Indiana is in a deeper league with better coaching (according to coaches I've asked across the country). Marquette -- like Loyola Chicago -- is in a basketball-first conference. Marquette can more than double Moser's money by placing a "3" at the front of his annual salary, just the way Indiana probably would. Moser also carries ties -- and something he considers a lifelong debt -- to the late Rick Majerus. Moser's career reboot came as an assistant to Majerus at Saint Louis. Marquette is Majerus' alma mater and where he got his start in coaching.

"I think it's a better job," one major-conference head coach told CBS Sports this week re: Marquette. Two other industry sources agreed.

One source referenced how the next coach of Indiana will have to endure a fishbowl-like existence. That wouldn't be the case at Marquette. Another source said that if Archie Miller could be fired after four years thanks to one unhappy booster willing to pay $10 million to kick him out, the next guy isn't going to be given any more leniency. If you win big, they will love you forever, but it's been a long time since anyone won big at IU. 

Marquette has a fevered fan base of its own -- Steve Wojciechowski's ouster wasn't exactly pretty -- but the expectations are more realistic. 

The Indiana perk: IU at its peak is close to being the best job in college basketball.

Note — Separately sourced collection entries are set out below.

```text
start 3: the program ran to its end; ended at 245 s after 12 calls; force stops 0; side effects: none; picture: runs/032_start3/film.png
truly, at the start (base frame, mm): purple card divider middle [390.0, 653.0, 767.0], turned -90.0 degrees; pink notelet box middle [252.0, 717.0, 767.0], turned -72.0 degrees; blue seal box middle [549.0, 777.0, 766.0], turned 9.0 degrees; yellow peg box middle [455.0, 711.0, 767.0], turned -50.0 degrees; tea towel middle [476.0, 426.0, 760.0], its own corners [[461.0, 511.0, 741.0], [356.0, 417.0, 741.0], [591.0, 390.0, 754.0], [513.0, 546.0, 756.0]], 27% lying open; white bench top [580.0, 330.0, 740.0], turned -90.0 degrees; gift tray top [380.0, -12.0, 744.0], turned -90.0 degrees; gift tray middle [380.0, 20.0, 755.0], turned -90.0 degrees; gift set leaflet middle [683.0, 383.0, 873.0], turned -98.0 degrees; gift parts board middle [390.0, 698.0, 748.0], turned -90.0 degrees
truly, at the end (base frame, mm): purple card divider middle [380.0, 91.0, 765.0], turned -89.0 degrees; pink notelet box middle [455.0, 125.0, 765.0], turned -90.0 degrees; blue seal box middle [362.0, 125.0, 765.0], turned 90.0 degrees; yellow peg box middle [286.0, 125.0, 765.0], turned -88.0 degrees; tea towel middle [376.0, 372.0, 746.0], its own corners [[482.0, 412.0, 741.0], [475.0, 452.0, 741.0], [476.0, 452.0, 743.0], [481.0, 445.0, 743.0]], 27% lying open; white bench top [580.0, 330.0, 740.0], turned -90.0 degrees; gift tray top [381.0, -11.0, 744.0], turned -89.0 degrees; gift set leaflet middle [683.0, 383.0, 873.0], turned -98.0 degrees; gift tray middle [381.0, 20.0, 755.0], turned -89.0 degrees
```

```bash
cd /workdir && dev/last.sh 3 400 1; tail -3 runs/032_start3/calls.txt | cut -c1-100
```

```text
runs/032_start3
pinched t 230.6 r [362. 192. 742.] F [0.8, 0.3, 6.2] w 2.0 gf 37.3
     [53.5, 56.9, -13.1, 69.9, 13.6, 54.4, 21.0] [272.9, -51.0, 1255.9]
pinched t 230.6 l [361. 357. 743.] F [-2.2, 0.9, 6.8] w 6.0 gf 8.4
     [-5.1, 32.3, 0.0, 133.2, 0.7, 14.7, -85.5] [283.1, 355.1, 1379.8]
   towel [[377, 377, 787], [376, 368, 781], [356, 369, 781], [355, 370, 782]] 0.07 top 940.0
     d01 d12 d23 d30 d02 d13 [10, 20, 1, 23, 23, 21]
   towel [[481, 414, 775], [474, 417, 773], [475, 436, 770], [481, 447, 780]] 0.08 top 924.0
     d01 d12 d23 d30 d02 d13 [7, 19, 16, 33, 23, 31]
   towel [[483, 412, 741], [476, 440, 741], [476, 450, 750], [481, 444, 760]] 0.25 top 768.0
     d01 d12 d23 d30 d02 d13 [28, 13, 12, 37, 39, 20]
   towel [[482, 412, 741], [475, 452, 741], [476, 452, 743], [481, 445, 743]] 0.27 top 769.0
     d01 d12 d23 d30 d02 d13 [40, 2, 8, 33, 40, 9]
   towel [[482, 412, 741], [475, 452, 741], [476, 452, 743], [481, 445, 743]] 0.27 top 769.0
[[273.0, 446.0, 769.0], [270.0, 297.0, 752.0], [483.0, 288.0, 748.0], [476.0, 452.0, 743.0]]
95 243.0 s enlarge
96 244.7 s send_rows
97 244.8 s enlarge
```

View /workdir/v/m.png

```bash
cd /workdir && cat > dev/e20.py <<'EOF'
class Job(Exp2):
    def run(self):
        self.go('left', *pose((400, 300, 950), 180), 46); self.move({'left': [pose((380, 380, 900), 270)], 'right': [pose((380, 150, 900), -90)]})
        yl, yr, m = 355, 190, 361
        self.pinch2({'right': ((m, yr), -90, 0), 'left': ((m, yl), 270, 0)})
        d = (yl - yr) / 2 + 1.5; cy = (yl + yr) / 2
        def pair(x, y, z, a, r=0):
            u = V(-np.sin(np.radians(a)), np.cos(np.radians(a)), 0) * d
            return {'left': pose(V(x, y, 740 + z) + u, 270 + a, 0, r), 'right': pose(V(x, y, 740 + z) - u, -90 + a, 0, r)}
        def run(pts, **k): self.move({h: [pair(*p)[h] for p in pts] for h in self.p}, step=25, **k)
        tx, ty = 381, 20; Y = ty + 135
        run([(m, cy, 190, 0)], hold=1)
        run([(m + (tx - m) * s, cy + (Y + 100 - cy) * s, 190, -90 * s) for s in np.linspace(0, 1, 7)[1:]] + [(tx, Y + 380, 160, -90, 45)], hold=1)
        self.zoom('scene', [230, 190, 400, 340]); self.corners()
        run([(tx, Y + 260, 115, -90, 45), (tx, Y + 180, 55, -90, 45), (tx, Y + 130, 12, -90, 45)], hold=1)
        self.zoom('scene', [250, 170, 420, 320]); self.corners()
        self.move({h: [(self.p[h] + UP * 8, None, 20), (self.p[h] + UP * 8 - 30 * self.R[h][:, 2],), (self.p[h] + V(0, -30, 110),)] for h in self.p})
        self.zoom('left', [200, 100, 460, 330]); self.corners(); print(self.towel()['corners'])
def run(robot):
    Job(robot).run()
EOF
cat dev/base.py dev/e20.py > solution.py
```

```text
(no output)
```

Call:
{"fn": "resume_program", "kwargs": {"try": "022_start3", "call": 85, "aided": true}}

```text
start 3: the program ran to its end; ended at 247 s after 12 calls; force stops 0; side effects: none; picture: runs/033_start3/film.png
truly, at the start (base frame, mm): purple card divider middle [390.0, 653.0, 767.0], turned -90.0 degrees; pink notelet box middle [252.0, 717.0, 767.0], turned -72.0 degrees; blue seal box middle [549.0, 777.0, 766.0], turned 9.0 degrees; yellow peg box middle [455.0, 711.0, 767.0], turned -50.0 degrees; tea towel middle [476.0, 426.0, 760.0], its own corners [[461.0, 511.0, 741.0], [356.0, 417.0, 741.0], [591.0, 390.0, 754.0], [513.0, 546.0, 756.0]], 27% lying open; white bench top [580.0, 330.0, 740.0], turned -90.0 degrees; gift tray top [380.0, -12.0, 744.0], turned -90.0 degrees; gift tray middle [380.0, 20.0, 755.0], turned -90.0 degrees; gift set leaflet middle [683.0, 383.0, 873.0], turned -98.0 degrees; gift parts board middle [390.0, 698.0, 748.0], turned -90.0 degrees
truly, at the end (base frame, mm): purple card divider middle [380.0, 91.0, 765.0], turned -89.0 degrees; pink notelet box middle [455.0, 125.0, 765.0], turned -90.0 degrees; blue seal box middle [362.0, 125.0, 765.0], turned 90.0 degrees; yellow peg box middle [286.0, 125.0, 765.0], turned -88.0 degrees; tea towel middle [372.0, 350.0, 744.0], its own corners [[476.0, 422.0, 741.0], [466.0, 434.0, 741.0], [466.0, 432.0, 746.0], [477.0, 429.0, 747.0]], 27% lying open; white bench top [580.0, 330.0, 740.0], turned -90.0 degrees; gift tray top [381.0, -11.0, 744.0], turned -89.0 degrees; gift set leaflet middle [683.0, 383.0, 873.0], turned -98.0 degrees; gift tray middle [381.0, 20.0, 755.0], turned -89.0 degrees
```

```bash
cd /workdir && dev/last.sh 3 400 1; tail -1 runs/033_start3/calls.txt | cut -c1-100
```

Marquette can't equal that. But while both jobs would bring plenty of weighty expectations -- and pressures Moser would never have on his shoulders at his current post -- getting to that peak becomes the question. When weighing all of the pros and cons of Marquette vs. Indiana, Marquette has a lot to sell. High-quality league, major metropolitan area, pro arena, A-level facilities, good tradition but without a 10,000-pound magnifying glass over your head every day throughout the season.

Ask Archie Miller, Tom Crean, Mike Davis and Kelvin Sampson about how the Indiana experience can be. Hell, even ask Bob Knight. It's still a great job, but is it a great job for Moser? 

For all the speculation about whether staying at Loyola would be a good move, something that gets lost in this: Moser is 52 years old. He's by no means entering the winter of his career, but his upstart days are behind him. Moser has been a head coach for 17 seasons: three at Little Rock (2000-03), four at Illinois State (2003-07) and, after a stint as an assistant at Saint Louis, the past 10 years in Chicago, where he's accumulated a 188-140 record.  

That spiffy hair and peppy personality in part cover up some of the coaching scars. He was fired at Illinois State, which amounted to an awakening for him. It was the type of devastating blow that aligned him with Majerus and put him on a trackway to be where he is right now. But prior to the Final Four season of 2018, Moser's mark at Loyola Chicago was 89-105 with a 33-73 league record. He was a sub-.500 coach until 2018. Despite the struggles, Moser has thrived and swooped into his coaching prime well over a decade into his career. He carries a borderline pristine reputation. He's earned this moment and deserves to be discussed at the best job openings in college basketball. 

If he opts to stay, he'll probably be able to get Loyola Chicago to an NCAA Tournament-level more years than not. But playing in league that is one-bid more often than not wears on most coaches, Moser included. Having your season come down to one week of conference tournament play is an excruciating part of mid-major life. If he's going to stay with the Ramblers, the school will probably have to make a Gonzaga-like commitment. It will have to do something it's never done before and financially commit on a scale that would blow away every other mid-major program. 

If he's ever going to leave, this is the year. Near-perfect opportunities for great jobs in the region won't get better than this. As the drama of the NCAA Tournament continues to play out this weekend, the futures and fates of three programs seems to dangle in the balance. 

Loyola's story isn't done yet. The theater of it all: the more Moser and his team wins, the more compelling March's biggest mystery decision becomes.